Des labels, des réglementations sur le bien-être animal fleurissent en Europe. En France, la profession doit progresser et communiquer sur ses avancées avant que la réglementation ne s’impose, sans contrepartie financière.
« Les controverses sur l’élevage ne datent pas d’hier, portant sur quatre registres : environnement, bien-être animal, santé, socio-économique. Elles conduisent à un rejet dans son ensemble d’un modèle dit intensif », a commencé Christine Roguet, ingénieur de l’Ifip, lors de l’assemblée générale du GIE Élevages de Bretagne, le 22 juin. Dans le cadre du projet Accept mené de 2014 à 2018, elle travaille avec d’autres scientifiques et des sociologues sur les controverses sur l’élevage et les solutions pour y répondre.
Un parti animaliste en France
« Quels sont les droits des animaux ? Quels sont nos devoirs à leur égard ? » sont des questions que se pose aujourd’hui la société et qui se traduisent à plusieurs niveaux. « En 2015, les animaux ont changé de statut dans le Code civil, ils sont désormais reconnus comme des « êtres vivants doués de sensibilité ». En 2016, un parti animaliste a été lancé en France. Il en existe aussi dans le nord de l’Europe. » Deux éthiques se côtoient : le « welfarisme », défenseur du bien-être des animaux mais pas opposé à l’élevage, et l’abolitionnisme qui souhaite la fin de l’exploitation de toutes les espèces animales. À titre de comparaison, le premier courant compte 34 430 « amis » sur Facebook en France, alors que le 2e en totalise 649 000.

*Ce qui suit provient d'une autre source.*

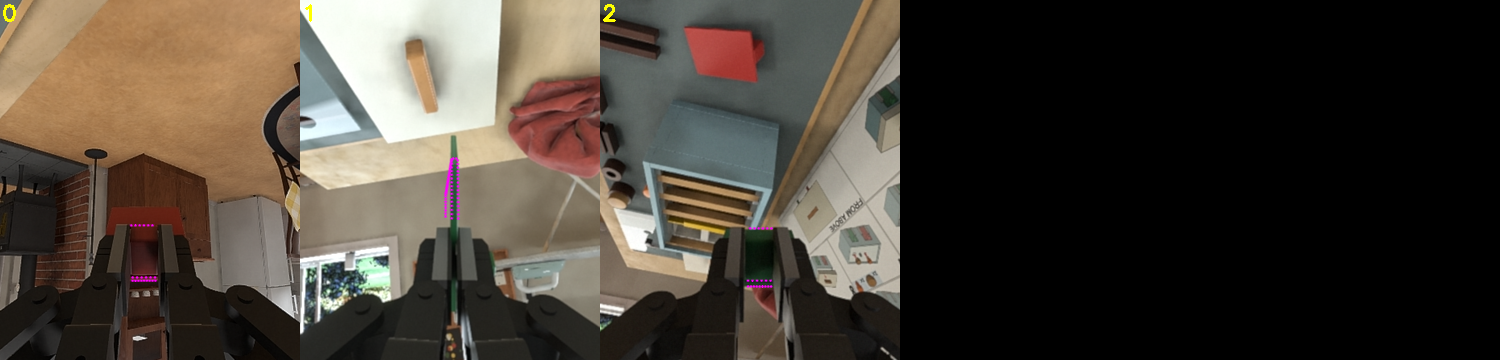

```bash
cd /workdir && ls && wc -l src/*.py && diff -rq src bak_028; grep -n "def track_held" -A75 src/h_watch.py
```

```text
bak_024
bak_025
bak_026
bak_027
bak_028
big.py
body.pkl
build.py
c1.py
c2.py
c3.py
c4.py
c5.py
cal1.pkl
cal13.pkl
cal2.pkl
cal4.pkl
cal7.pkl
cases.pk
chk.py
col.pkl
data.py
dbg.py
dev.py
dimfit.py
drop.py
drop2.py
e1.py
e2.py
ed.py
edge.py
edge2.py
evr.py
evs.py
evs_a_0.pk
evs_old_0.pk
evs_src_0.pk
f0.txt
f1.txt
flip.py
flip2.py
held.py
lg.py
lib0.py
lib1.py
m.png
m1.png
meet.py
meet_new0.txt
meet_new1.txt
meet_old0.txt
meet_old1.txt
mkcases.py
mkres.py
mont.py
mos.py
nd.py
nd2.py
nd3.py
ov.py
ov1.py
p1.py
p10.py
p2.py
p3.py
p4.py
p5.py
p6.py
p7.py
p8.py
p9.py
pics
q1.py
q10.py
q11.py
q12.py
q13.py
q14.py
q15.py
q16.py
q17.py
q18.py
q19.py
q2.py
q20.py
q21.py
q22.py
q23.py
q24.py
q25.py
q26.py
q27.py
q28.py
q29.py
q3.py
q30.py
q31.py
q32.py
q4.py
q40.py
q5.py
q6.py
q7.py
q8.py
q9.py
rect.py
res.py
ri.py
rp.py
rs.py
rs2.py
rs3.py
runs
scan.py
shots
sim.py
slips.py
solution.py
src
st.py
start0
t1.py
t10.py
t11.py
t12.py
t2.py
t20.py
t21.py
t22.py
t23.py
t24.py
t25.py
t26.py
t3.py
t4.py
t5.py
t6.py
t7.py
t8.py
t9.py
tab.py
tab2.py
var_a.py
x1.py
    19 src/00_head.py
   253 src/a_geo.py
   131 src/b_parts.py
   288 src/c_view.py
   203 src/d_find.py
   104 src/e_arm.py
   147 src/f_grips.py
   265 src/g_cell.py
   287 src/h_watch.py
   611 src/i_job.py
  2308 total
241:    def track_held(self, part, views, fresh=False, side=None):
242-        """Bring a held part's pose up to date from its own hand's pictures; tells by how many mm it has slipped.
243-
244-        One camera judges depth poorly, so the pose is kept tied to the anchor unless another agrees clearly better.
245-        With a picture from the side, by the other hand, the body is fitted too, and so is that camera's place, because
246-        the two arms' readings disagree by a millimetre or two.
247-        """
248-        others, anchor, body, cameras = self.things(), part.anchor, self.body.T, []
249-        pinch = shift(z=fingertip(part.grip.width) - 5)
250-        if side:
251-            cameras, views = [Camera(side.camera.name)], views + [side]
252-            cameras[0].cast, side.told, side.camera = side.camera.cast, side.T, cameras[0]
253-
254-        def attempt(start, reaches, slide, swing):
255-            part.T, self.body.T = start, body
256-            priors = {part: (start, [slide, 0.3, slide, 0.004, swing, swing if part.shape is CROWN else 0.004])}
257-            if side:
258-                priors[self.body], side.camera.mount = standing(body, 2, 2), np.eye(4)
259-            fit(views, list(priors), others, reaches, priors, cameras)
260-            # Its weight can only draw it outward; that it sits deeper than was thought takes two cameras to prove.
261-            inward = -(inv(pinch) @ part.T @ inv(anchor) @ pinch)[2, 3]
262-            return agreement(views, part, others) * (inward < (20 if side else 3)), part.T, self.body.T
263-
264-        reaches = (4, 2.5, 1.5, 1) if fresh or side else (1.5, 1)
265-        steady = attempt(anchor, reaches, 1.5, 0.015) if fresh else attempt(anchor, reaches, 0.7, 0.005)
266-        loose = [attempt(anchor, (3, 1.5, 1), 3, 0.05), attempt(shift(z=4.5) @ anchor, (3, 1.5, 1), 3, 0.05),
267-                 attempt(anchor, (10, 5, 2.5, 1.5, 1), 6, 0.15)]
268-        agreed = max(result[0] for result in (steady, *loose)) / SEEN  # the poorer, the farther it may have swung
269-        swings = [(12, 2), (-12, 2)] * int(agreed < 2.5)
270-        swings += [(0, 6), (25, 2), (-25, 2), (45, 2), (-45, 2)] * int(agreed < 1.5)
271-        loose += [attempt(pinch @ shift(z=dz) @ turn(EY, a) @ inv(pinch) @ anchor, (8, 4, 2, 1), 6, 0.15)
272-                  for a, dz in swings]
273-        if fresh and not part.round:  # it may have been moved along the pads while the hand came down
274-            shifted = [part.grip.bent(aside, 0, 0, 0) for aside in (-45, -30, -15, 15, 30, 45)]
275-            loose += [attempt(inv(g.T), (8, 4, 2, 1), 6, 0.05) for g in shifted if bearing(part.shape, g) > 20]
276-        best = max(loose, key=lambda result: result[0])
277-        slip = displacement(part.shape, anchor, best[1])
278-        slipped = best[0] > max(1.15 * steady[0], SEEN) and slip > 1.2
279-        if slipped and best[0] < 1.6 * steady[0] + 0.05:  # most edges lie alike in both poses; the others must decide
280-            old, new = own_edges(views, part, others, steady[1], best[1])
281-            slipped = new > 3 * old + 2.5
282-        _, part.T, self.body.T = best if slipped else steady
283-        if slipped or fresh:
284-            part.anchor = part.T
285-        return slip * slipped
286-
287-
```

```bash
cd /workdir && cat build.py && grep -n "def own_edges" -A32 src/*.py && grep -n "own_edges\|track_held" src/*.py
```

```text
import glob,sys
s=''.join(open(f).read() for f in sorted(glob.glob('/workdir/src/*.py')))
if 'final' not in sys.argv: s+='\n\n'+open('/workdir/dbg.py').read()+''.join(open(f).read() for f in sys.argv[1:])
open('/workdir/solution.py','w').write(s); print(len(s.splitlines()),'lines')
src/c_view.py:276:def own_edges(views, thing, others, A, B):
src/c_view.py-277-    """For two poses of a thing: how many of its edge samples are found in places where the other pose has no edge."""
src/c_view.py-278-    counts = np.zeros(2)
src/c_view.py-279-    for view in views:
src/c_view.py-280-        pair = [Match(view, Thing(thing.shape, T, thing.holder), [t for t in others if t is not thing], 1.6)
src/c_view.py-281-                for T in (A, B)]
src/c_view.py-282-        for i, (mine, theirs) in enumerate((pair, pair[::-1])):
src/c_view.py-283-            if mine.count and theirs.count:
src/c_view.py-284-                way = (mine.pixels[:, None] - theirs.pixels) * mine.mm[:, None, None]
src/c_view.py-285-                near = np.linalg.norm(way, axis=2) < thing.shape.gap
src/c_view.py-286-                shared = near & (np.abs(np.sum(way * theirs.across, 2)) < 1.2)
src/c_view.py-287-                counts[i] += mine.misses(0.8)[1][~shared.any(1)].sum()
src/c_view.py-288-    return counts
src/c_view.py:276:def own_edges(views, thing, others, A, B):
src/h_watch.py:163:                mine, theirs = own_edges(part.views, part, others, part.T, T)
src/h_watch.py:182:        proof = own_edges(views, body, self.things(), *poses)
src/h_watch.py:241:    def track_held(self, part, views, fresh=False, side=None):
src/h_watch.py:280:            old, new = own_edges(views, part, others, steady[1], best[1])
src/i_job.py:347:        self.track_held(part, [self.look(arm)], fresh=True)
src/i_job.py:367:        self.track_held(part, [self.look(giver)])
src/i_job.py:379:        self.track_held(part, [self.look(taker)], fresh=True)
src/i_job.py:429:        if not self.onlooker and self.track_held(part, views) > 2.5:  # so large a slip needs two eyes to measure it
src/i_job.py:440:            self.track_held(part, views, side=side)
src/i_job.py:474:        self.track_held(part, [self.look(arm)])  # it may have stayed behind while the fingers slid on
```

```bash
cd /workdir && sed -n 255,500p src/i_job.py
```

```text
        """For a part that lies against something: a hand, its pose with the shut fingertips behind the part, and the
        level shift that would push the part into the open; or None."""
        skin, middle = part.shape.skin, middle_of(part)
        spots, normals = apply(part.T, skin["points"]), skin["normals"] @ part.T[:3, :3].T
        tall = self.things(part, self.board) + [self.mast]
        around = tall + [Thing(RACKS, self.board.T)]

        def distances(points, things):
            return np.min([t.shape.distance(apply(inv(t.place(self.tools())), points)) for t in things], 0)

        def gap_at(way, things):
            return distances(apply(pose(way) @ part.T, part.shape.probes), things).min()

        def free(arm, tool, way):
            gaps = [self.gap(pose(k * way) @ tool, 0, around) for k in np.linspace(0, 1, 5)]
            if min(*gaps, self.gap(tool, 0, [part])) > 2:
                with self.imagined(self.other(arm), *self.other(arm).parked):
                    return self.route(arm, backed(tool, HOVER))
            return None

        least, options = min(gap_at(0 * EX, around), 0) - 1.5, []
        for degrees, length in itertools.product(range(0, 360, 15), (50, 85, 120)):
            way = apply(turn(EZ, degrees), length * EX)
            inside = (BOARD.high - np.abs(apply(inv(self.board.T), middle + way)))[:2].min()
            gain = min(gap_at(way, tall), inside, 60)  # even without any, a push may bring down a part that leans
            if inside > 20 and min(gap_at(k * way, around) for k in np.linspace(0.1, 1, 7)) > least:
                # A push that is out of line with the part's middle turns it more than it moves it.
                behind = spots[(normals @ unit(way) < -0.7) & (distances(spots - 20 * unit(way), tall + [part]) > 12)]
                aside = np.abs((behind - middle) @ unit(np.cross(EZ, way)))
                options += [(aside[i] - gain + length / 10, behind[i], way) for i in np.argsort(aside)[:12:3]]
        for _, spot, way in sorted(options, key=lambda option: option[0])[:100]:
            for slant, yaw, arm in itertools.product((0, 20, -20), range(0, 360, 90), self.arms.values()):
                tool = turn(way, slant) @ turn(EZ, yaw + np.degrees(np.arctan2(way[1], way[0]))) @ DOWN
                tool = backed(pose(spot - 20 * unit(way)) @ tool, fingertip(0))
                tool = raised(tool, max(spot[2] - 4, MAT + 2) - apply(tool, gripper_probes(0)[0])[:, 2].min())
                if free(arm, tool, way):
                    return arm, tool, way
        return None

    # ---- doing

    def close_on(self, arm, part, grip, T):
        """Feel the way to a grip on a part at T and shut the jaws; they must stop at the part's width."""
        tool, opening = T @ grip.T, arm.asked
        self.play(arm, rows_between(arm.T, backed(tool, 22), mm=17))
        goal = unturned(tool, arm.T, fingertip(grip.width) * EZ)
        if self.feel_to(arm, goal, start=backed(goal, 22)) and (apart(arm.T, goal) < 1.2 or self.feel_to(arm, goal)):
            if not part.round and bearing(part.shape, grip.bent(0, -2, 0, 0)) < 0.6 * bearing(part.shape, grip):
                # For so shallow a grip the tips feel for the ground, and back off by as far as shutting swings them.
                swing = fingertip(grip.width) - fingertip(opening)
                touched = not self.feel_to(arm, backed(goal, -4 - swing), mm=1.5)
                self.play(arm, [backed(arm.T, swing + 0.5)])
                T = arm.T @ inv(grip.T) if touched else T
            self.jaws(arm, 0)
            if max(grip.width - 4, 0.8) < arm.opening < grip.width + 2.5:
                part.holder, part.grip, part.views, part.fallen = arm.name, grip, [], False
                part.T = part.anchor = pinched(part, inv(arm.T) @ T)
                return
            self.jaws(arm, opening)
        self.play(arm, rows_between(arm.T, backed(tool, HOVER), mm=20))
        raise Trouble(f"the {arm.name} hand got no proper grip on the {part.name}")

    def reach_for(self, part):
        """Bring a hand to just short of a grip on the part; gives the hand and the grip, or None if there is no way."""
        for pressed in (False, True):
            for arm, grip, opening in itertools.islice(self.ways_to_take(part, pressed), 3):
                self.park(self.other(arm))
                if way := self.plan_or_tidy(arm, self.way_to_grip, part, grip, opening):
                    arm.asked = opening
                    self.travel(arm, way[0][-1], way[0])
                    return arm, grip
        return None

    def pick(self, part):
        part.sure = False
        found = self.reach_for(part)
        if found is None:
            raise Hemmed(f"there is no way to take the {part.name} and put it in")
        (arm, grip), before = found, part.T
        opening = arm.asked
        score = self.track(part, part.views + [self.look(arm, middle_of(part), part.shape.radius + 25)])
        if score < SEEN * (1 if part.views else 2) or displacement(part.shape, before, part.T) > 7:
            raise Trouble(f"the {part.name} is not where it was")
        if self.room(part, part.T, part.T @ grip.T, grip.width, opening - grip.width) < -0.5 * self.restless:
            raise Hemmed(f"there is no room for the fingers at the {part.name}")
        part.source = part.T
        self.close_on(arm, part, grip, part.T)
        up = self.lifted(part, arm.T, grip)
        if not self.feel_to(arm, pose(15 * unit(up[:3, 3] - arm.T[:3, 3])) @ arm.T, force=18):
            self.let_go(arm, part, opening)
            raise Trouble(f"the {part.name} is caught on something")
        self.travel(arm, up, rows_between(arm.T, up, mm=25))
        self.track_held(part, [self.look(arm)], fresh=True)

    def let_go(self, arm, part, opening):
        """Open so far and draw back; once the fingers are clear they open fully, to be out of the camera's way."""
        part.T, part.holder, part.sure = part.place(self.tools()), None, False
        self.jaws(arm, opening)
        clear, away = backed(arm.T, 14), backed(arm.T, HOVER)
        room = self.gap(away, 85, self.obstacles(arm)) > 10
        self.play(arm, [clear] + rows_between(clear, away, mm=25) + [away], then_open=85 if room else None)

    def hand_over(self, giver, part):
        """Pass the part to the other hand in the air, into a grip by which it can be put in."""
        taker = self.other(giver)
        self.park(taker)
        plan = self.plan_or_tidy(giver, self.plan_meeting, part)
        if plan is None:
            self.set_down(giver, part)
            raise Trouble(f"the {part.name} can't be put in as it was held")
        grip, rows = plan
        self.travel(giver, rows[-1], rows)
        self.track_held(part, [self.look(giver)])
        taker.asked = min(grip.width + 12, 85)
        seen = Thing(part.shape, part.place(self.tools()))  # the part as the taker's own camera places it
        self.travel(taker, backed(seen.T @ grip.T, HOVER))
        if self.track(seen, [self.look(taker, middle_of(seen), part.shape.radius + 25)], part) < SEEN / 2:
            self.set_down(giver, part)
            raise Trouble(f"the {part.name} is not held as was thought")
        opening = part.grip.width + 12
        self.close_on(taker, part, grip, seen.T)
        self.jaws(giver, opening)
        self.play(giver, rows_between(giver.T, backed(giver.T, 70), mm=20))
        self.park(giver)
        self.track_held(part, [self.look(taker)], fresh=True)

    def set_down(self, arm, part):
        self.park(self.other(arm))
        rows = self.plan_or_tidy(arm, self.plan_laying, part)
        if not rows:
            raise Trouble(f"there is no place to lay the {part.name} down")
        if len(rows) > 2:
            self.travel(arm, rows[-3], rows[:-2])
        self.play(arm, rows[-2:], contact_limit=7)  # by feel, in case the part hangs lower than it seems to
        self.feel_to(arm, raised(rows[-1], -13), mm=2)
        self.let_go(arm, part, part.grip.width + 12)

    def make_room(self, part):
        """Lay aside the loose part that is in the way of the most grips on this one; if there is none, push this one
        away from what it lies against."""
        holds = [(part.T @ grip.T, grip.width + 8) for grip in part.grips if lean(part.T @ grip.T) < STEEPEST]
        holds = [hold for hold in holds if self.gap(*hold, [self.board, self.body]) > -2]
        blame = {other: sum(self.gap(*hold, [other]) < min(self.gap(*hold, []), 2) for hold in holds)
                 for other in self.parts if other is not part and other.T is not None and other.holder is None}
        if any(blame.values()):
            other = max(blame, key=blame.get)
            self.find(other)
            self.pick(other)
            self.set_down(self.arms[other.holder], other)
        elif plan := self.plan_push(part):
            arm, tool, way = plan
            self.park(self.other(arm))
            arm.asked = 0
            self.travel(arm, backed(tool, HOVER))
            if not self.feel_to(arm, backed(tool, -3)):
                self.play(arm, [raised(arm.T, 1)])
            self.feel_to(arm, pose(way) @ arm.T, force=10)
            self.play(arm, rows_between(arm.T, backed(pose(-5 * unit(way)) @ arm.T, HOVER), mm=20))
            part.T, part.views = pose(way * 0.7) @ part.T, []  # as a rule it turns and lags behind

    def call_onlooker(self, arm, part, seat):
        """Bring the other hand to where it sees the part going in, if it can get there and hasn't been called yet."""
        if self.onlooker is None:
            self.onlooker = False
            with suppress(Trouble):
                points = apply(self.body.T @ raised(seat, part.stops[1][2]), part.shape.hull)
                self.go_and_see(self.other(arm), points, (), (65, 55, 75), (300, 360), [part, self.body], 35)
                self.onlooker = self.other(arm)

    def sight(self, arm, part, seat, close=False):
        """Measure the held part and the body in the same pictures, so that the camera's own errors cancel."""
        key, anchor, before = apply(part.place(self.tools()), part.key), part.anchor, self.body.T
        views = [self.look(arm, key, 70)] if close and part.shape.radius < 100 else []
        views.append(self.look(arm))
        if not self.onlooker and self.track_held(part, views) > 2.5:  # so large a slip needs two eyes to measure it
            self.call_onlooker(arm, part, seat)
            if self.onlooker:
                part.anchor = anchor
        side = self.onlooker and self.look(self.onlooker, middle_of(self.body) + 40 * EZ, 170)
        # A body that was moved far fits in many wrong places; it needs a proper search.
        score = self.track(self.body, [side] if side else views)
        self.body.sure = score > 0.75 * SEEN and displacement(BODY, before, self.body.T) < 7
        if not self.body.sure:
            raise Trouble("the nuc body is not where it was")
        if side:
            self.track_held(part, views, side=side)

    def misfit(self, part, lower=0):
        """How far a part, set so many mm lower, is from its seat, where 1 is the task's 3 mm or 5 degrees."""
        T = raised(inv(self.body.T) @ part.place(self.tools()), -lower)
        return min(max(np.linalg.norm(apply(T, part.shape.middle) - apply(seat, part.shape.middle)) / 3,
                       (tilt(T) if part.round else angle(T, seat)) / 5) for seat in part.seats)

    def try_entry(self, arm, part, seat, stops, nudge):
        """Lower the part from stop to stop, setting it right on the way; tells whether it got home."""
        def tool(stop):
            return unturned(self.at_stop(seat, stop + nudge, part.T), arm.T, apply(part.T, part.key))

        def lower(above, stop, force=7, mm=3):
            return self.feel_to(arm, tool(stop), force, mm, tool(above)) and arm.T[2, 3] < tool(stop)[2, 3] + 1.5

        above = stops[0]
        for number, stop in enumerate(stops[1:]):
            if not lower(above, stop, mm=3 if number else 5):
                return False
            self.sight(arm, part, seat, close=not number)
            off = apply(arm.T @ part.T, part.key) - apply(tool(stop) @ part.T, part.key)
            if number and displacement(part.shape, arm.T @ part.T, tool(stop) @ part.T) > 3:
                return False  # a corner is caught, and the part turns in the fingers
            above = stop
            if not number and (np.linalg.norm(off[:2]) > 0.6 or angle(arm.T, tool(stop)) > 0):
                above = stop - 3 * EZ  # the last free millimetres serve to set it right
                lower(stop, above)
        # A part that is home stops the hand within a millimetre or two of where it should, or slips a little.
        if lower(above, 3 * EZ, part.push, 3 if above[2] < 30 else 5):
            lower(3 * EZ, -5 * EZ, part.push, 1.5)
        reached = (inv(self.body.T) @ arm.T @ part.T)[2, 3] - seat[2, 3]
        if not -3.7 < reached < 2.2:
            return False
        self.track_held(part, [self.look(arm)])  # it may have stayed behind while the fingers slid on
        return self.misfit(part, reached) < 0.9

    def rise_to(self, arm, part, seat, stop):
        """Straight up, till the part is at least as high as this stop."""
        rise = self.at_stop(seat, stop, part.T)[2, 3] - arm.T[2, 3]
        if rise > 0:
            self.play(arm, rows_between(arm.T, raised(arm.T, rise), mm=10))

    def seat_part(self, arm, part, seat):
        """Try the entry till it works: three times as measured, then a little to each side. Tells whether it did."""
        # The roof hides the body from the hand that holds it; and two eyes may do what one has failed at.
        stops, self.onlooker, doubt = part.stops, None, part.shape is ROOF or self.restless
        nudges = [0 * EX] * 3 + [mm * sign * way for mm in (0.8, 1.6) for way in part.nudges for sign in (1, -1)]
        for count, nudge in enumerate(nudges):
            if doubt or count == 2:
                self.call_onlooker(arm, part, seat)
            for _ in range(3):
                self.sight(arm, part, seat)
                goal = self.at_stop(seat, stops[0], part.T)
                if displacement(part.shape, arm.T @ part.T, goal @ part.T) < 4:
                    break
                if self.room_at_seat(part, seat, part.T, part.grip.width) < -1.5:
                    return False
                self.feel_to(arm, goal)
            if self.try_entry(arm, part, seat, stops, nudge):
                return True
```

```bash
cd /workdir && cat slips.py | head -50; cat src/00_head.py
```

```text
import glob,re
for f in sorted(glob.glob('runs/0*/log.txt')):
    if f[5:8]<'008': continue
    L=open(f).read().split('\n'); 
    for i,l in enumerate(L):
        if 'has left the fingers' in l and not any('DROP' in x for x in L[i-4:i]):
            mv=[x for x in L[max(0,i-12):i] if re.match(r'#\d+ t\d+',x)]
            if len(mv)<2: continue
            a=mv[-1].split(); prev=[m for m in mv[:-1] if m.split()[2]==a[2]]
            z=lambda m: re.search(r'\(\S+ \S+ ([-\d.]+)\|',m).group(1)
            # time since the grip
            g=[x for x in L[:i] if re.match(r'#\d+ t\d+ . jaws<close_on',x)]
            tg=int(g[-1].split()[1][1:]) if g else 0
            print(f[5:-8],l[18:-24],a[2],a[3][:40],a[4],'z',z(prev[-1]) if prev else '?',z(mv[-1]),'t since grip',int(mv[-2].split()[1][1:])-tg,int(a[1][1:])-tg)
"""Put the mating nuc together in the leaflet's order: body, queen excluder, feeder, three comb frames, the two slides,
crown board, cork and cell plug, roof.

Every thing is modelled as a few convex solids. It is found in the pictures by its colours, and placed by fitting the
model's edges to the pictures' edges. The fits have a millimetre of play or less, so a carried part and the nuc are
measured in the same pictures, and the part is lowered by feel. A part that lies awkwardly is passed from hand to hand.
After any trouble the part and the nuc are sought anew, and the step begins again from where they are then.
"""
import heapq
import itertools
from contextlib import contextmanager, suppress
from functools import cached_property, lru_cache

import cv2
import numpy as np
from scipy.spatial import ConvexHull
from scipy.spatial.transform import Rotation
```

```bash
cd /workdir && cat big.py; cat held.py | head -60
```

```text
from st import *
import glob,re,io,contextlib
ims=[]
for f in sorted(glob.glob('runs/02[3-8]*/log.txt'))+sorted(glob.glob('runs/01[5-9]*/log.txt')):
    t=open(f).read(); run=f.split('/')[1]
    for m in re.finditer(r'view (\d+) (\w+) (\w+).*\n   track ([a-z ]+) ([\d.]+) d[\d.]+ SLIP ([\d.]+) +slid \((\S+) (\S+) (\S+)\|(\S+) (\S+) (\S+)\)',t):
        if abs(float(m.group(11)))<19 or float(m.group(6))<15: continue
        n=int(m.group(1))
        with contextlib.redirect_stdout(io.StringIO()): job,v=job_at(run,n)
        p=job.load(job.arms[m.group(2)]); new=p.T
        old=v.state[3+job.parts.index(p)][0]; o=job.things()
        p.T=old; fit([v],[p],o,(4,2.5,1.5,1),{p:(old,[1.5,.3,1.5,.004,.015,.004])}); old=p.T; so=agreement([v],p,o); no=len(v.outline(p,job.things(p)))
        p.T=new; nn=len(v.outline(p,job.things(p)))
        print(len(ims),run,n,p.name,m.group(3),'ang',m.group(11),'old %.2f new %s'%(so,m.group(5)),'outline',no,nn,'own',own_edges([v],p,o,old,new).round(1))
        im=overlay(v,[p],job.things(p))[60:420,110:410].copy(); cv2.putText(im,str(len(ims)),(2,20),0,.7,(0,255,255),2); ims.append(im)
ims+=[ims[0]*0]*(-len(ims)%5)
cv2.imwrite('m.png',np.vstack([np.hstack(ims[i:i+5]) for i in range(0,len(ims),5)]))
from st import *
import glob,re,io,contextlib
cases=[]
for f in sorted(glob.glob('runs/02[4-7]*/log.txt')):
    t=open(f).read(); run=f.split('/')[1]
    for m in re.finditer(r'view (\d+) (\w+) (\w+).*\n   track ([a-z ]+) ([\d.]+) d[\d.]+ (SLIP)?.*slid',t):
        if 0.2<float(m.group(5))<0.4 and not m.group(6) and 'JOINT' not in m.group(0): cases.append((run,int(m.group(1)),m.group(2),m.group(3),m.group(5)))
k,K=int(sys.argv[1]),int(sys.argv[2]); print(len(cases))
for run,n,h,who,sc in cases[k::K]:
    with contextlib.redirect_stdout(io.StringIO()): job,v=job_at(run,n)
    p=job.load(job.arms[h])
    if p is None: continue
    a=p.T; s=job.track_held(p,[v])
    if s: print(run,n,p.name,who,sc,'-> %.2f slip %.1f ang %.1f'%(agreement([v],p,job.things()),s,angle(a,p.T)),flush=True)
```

L’Allemagne se veut leader sur le bien-être animal.
« En Europe, des débats très vifs sont observés en Allemagne, au Danemark, aux Pays-Bas ; un peu moins en Espagne et Italie, la France étant intermédiaire. Les porcs et volailles sont les premières cibles, mais les bovins ne sont pas épargnés. Des lobbyings communs entre pays sont créés. » « En Allemagne, les controverses ont même conduit à un arrêt net de la croissance des productions animales à partir de 2010. Les végétariens représentent près de 10 % de la population, plus encore chez les jeunes. Les flexitariens, qui mangent occasionnellement de la viande, sont également nombreux. Dans le pays, les Verts ont gagné des votes. »
La recherche allemande s’oriente sur le bien-être
La recherche aussi investigue de nouvelles voies d’élevage : accès à des courettes extérieures, zones avec différents types de sols, pas d’immobilisation permanente, réduction de la consommation de médicaments, races mixtes et robustes… « Des réponses politiques sont apportées : interdiction de la castration des porcelets sans anesthésie réalisée par un vétérinaire en 2019, laveur d’air obligatoire pour les élevages de plus de 750 places de truies ou 2 000 places d’engraissement… Pour arrêter la coupe de la queue, 16,50 €/porc sont versés en Basse-Saxe et en Rhénanie du nord – Westphalie. »
En 2014, le pays s’est donné l’objectif d’être leader sur le bien-être animal. « Un label officiel « Plus de bien-être animal » va sortir en 2018, avec une ou deux étoiles selon les critères mis en place sur la surface, le blocage, la durée de transport… »
Qui paie ?
Dans tous les pays d’Europe, la communication des professionnels agricoles s’amplifie pour mieux faire connaître leurs pratiques, mais dans un 2e temps, des réponses aux demandes des citoyens et consommateurs se mettent en place, avec des labels, des stratégies de branche… Mais qui paie ? Selon les démarches, soit l’ensemble des consommateurs financent le bien-être via une augmentation de la TVA ou le prélèvement de quelques centimes par kilogramme vendu, soit le marché est segmenté avec des labels privés (des coopératives, distributeurs, ONG) ou publics (comme au Danemark). Aux Pays-Bas, le bien-être est perçu comme un moyen de sécuriser le marché intérieur.
« Toutes ces questions ne nous simplifient pas la vie, mais peuvent nous aider à redonner un sens à notre métier. Nous ne sommes pas que des techniciens, des nutritionnistes… », souligne Marcel Denieul, président du GIE Élevages de Bretagne. « Dans ce conflit, la question n’est pas la représentativité de l’adversaire mais sa capacité à faire adhérer le public à sa cause », termine Christine Roguet.